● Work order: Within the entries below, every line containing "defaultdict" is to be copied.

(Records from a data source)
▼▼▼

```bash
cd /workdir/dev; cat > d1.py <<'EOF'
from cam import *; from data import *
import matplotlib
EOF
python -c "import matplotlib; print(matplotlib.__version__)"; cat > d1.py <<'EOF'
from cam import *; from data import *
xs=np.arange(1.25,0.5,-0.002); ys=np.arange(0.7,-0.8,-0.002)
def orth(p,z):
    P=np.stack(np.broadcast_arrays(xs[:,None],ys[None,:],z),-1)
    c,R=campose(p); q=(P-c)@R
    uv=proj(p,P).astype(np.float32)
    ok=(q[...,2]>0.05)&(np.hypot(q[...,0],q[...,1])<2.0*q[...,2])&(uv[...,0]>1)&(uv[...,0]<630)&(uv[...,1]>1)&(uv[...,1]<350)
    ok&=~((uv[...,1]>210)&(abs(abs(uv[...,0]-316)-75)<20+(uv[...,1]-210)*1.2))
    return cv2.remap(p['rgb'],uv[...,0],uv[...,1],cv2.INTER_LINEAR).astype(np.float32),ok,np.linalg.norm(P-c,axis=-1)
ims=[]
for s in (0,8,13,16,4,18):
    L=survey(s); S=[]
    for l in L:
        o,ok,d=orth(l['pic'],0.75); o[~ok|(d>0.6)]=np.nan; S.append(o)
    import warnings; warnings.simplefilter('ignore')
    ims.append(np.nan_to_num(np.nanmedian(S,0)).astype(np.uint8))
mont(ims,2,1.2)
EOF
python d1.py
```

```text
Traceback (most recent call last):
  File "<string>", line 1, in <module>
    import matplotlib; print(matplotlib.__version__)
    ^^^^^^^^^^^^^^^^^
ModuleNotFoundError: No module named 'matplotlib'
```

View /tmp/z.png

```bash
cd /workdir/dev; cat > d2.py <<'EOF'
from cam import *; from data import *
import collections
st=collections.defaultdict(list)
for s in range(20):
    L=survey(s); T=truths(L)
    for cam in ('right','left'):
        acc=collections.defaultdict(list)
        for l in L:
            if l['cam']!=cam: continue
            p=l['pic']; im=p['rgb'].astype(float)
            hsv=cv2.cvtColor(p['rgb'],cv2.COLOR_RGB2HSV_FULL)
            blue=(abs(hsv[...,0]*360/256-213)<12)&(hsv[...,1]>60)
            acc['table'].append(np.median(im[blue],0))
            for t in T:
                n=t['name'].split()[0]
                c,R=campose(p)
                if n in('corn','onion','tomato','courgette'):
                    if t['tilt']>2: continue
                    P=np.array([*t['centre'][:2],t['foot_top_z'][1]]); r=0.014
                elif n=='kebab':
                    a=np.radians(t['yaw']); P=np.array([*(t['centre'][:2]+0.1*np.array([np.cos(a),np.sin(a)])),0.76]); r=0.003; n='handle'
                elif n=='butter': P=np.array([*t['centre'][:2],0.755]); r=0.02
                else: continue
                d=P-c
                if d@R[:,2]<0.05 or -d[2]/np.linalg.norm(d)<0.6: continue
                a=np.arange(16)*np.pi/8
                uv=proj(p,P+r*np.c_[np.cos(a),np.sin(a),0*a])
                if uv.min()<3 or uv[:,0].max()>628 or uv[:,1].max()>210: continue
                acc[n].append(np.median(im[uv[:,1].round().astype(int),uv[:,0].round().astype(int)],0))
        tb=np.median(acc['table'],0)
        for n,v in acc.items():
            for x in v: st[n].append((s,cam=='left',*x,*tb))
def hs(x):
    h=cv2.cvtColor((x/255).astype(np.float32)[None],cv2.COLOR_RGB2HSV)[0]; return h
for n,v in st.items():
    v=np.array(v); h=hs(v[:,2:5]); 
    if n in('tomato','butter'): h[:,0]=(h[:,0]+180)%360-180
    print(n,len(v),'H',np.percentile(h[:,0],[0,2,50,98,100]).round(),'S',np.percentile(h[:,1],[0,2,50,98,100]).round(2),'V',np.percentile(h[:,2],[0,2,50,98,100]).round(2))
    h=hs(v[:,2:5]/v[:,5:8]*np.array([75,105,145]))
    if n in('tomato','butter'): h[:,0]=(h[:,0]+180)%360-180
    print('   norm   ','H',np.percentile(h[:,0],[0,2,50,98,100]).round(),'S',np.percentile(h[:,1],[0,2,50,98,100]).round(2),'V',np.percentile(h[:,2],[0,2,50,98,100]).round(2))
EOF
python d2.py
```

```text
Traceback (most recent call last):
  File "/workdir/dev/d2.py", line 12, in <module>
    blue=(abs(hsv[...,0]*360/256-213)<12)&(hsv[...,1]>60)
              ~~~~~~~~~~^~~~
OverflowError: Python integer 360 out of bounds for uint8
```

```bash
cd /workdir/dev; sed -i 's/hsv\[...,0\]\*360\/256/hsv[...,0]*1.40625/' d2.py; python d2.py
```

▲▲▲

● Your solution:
st=collections.defaultdict(list)
        acc=collections.defaultdict(list)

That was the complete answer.